The technology to implement this is actually reasonably available.  A simple mechanism would combine dynamic signage (telling folks about when the road is available) with more sophisticated license recognition technology for enforcement.  The investment for building this infrastructure would likely be borne by the private entity. A much more complex mechanism might separate the road segments with physical barriers.  A natural and non-disruptive evolution from existing congestion based pricing and tolling technology could make this model technically viable.  

Why is this useful for a private entity ?

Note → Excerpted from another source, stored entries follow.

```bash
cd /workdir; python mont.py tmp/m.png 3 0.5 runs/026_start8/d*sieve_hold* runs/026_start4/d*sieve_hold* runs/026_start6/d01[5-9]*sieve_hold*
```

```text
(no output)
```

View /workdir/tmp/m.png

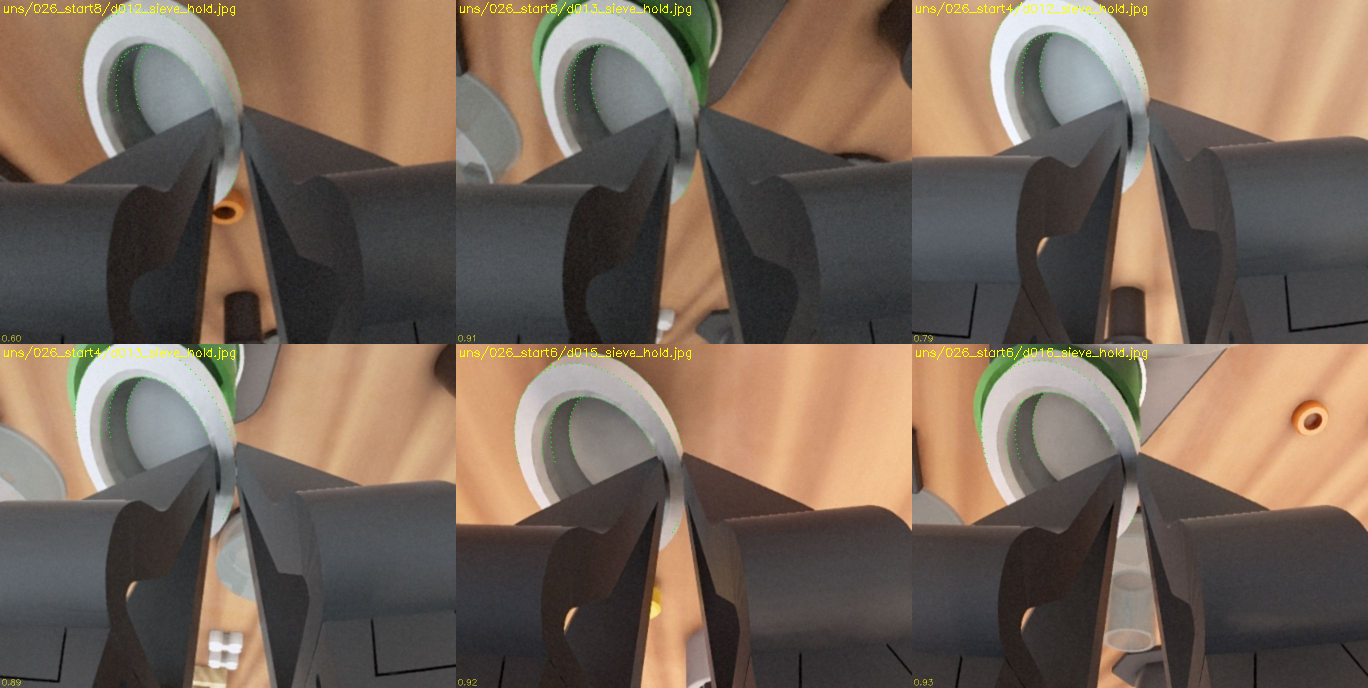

Predictable access to transportation bandwidth is likely to be interesting for a number of business models. One imagines commercial trucking corridors where the access to the transportation network can be used to reduce costs or increase services.  In addition, from a technology point-of-view, gaining access to “dynamic dedicated lanes,” significantly eases the technology risk. Today, any AV technology must have a very high degree of sophistication to be viable. However, with dedicated lanes, a larger range of technology solutions become viable. 

“With dedicated roadways, one can effectively build the concept of an automobile(or truck) which acts like a train on the road surface with much simpler, more reliable, and more cost effective technologies than current AV solutions,” said Surya Kiran Satyavolu, Founder of Sirab Technologies. Sirab technologies offers such a solution. 

As transportation experts point out, humans are highly unpredictable beings who “occasionally” break the traffic laws. In the extreme case, the only way to prevent intrusion of people on dedicated lanes are physical barriers.  However, it should be noted that even if the lanes are not physically separated, the “legal” separation shifts the liability argument in an interesting manner. In any culture with reasonable adherence to the law, the actual risk for AV related accidents with humans should go down significantly.

Why is this useful for public entities ?

As discussed in “Does The Government Consulting Paradigm Create Incentives Against Innovation ?,”  it is exceedingly difficult for government entities and the associated transportation consulting ecosystem to invest in breakout technologies.  Similar to the FCC, this method allows the DOT(s) the use of public goods to enable private entities to make much deeper investments. Further, the monies from the auctions provide desperately needed funds for conventional civil repair, and the pricing for the road segments provides clear indications of prioritization for this repair.

Of course, the elephant in the room is one of “access” for the general public. Today, the public gets  access to the transportation system for free and has this expectation. However, this is not too dissimilar from the free access which has been the expectation for the internet. In both cases, there is a dynamic tradeoff which must be managed between free access and the power of the market system to enable higher level investments from the private sector.  

Note: A deeper examination of the insurance frameworks for AV exists in a Society of Automotive Engineers (SAE) report which can be found at SAE EDGE Research Reports .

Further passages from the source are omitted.